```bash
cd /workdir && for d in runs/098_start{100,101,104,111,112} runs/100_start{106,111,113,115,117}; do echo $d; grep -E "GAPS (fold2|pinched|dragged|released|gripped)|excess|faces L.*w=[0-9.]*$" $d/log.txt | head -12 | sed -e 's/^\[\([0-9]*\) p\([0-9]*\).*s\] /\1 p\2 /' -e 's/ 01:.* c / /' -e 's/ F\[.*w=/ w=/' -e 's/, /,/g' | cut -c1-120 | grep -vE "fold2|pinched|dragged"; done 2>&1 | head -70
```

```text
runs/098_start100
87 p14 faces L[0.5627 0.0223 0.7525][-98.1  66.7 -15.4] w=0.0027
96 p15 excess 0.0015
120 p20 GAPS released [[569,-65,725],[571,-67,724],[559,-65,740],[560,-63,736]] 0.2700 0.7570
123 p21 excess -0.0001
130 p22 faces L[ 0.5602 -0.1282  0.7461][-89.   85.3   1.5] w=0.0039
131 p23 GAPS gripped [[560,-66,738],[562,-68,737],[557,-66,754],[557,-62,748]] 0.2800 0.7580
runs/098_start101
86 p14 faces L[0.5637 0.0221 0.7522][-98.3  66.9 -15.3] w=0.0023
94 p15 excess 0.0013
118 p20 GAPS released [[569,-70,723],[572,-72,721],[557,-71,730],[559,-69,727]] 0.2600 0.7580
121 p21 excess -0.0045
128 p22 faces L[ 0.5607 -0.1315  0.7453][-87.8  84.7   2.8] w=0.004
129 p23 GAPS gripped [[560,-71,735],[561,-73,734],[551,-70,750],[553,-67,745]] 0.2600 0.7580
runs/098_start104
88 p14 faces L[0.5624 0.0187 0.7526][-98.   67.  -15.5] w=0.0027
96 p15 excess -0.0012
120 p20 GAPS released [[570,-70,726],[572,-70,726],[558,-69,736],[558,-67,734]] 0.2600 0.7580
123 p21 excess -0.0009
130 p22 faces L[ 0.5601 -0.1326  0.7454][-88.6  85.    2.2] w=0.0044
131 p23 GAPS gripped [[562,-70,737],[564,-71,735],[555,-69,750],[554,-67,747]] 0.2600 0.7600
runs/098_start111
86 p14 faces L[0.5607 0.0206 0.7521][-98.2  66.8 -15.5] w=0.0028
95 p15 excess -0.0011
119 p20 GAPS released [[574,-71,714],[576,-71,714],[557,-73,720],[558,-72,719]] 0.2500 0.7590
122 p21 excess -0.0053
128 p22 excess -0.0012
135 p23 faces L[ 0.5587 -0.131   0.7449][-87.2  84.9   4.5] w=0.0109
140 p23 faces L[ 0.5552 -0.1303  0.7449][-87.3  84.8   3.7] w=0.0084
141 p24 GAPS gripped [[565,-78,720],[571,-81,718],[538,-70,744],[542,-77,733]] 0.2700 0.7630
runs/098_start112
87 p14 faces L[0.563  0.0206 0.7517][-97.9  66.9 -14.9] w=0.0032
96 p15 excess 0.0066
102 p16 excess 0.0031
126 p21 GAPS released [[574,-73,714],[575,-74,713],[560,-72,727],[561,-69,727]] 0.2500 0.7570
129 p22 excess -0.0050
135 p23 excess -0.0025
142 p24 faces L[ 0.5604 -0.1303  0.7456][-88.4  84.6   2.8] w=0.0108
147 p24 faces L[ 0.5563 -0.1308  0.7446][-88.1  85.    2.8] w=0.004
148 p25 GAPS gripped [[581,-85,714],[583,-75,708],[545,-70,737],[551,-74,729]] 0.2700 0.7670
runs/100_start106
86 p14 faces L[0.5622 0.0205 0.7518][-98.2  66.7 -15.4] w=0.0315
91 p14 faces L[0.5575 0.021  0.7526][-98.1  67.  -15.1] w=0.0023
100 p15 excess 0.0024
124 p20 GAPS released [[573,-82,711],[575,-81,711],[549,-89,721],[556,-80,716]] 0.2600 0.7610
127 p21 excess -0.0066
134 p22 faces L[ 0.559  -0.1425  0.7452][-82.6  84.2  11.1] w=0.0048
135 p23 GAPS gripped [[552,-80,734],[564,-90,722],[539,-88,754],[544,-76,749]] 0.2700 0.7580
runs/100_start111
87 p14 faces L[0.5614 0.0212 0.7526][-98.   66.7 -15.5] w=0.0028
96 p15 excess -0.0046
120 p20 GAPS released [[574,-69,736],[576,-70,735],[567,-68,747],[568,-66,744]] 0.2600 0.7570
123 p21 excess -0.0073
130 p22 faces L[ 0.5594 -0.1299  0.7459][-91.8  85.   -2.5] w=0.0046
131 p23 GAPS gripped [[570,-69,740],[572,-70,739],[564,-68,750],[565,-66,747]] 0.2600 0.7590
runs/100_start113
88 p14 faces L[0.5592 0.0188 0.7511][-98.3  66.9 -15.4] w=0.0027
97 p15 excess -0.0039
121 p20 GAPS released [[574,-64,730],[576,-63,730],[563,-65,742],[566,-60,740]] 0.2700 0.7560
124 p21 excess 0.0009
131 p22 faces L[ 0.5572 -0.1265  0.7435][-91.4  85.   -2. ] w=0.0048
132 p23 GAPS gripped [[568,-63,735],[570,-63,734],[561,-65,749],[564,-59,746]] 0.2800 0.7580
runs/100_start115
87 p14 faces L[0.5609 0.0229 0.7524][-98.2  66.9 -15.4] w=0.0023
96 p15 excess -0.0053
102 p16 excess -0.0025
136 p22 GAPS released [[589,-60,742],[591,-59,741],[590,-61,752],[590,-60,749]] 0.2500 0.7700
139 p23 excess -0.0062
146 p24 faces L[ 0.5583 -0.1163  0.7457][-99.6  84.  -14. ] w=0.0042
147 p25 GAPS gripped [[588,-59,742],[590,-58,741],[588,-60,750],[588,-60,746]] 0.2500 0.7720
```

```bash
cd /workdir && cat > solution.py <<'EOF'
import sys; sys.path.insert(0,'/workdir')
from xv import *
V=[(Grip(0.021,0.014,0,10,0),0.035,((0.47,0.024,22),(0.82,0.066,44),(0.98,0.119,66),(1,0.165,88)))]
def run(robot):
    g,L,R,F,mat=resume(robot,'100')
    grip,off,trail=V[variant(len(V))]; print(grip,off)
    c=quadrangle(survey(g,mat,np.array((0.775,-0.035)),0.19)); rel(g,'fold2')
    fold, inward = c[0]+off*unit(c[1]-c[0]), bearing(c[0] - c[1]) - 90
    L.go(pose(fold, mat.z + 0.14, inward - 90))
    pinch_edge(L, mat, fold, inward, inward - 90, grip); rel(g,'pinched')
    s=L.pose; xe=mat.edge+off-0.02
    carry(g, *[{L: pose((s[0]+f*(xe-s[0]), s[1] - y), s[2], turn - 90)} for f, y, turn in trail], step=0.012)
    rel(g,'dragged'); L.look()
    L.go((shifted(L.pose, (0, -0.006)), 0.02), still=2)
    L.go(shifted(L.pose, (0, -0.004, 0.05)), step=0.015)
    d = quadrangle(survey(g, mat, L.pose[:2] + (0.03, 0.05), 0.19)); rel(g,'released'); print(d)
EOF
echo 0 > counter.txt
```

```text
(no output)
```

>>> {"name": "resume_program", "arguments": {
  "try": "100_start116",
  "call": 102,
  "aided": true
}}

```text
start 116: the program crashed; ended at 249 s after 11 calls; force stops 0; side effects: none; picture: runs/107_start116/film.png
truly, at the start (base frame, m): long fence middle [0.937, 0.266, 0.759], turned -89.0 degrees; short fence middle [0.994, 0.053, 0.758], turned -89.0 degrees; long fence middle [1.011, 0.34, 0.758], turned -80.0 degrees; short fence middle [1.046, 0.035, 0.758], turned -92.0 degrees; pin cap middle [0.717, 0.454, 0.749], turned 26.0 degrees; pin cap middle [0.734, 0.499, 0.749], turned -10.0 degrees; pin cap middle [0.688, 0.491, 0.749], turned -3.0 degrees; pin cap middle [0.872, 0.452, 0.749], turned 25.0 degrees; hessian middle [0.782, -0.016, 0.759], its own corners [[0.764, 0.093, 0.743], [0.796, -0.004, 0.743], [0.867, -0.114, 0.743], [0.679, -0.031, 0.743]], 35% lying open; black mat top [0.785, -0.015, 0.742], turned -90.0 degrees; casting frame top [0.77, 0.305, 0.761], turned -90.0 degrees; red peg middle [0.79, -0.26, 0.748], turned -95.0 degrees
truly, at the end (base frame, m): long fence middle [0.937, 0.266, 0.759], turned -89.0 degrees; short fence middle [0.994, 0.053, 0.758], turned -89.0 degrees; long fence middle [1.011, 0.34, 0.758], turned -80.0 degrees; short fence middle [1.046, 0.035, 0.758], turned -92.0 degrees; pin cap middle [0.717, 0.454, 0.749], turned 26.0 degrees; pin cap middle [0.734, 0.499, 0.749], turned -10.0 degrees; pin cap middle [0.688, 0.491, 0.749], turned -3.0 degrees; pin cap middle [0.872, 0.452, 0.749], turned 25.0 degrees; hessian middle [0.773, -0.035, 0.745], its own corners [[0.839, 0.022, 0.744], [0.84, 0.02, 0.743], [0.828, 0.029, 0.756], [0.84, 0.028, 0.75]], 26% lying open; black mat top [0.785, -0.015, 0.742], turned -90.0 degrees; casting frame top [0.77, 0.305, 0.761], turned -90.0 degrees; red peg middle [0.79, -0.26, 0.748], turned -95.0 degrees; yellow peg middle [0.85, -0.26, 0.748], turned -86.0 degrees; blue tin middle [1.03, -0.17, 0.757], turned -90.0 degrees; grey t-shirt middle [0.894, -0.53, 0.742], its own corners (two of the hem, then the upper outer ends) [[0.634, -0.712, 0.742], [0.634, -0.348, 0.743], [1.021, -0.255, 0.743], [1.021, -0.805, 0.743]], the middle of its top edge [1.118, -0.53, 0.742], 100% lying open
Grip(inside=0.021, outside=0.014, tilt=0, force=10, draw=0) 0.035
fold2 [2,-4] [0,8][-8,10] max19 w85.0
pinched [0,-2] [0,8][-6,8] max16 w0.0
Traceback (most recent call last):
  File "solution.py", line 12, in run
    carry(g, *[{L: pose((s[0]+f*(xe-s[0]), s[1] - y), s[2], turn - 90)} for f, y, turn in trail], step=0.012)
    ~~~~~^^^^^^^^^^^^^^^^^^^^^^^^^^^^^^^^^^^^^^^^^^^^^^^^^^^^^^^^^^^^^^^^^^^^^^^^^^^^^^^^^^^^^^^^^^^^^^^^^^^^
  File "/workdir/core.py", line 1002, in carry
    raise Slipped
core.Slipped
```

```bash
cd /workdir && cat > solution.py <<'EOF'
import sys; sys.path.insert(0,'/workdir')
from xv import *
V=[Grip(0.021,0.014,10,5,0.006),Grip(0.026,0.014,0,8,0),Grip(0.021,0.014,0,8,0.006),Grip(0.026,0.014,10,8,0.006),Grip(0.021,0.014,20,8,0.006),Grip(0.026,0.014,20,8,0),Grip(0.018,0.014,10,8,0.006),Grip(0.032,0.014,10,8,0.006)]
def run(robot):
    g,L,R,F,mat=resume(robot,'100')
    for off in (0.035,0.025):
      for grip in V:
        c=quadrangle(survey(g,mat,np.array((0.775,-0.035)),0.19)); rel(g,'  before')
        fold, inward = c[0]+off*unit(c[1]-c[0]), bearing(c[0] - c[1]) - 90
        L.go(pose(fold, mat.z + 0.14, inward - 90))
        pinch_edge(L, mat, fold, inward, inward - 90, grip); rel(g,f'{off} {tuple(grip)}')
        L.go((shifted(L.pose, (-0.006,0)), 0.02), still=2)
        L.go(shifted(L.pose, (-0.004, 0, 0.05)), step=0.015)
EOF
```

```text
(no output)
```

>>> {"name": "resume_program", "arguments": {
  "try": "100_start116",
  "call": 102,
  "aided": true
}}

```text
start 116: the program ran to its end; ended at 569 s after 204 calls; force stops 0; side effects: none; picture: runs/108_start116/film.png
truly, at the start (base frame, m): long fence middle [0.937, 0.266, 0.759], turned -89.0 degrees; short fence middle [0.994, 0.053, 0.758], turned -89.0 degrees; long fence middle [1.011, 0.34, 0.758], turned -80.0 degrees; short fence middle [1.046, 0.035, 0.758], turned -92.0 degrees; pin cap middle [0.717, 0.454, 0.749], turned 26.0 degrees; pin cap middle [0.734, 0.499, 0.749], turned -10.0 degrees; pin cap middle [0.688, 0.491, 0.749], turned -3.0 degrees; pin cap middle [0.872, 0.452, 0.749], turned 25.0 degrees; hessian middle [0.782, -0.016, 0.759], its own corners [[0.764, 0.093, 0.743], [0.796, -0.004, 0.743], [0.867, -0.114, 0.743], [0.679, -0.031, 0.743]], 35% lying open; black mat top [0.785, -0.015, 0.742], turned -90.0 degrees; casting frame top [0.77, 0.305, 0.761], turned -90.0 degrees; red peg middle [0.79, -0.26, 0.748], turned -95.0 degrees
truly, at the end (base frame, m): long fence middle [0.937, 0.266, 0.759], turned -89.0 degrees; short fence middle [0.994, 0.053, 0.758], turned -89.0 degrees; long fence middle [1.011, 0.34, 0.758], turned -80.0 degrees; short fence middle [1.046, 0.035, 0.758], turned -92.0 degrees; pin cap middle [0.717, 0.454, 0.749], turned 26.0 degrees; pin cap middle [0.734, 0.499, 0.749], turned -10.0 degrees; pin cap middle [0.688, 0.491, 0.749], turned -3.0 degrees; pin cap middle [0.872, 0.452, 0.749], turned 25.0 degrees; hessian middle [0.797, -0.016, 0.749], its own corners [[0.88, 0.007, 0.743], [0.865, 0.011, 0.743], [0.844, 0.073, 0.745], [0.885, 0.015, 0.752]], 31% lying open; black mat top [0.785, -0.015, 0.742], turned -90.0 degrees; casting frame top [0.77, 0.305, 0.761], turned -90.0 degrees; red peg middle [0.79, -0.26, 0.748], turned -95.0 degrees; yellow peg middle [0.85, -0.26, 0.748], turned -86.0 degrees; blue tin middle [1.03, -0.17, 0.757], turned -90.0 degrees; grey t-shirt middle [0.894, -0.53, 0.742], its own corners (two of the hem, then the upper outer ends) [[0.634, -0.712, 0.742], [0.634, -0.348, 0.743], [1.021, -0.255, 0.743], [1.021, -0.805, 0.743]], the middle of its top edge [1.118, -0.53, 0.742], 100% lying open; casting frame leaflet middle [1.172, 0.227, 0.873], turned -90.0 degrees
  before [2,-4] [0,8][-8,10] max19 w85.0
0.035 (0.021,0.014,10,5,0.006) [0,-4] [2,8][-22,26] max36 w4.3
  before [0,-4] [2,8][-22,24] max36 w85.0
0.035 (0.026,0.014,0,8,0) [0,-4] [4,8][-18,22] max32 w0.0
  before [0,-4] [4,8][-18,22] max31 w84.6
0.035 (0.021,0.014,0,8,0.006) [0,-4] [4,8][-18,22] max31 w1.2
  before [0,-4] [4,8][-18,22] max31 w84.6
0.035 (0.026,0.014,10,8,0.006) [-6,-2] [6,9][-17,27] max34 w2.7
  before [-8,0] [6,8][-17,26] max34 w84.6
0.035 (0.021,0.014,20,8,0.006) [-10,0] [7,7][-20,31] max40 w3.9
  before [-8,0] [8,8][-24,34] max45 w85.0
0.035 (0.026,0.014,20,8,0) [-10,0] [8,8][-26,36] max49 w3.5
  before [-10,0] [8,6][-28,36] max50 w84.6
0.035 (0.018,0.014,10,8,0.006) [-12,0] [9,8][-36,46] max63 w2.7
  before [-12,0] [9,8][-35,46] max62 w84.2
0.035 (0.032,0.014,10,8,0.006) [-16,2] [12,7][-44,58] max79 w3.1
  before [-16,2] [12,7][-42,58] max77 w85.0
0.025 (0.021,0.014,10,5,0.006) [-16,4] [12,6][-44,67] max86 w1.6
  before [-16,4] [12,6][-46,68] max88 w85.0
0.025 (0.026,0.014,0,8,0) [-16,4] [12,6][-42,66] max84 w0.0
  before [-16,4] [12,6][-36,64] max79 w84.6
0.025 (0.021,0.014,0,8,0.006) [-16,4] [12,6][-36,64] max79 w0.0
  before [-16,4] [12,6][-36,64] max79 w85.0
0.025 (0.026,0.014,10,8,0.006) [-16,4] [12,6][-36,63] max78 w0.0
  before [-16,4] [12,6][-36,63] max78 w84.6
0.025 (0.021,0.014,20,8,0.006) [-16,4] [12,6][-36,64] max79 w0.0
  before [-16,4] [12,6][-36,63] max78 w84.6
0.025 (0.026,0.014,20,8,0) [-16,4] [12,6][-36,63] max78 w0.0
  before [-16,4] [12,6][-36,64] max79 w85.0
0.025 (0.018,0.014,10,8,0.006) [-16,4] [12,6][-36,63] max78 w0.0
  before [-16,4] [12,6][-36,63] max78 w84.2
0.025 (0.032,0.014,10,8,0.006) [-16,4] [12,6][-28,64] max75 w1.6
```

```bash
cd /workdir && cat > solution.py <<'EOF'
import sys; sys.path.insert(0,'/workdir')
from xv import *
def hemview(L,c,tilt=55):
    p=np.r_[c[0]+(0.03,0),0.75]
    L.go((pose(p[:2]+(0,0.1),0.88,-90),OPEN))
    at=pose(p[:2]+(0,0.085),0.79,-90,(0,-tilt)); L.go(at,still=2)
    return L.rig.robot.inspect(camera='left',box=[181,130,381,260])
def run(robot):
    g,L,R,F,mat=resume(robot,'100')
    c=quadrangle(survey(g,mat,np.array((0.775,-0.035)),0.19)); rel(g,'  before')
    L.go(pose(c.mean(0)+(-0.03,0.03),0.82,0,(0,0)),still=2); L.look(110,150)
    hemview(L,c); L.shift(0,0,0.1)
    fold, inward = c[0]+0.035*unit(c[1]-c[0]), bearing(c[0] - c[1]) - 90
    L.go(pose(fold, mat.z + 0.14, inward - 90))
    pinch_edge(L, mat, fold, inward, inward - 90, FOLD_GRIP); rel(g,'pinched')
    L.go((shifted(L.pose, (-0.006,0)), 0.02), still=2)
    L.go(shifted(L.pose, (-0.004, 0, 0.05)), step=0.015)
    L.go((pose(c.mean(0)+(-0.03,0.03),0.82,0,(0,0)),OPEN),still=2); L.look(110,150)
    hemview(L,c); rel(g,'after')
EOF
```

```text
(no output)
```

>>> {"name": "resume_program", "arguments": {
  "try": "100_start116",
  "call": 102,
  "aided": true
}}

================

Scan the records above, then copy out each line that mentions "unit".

    fold, inward = c[0]+off*unit(c[1]-c[0]), bearing(c[0] - c[1]) - 90
        fold, inward = c[0]+off*unit(c[1]-c[0]), bearing(c[0] - c[1]) - 90
    fold, inward = c[0]+0.035*unit(c[1]-c[0]), bearing(c[0] - c[1]) - 90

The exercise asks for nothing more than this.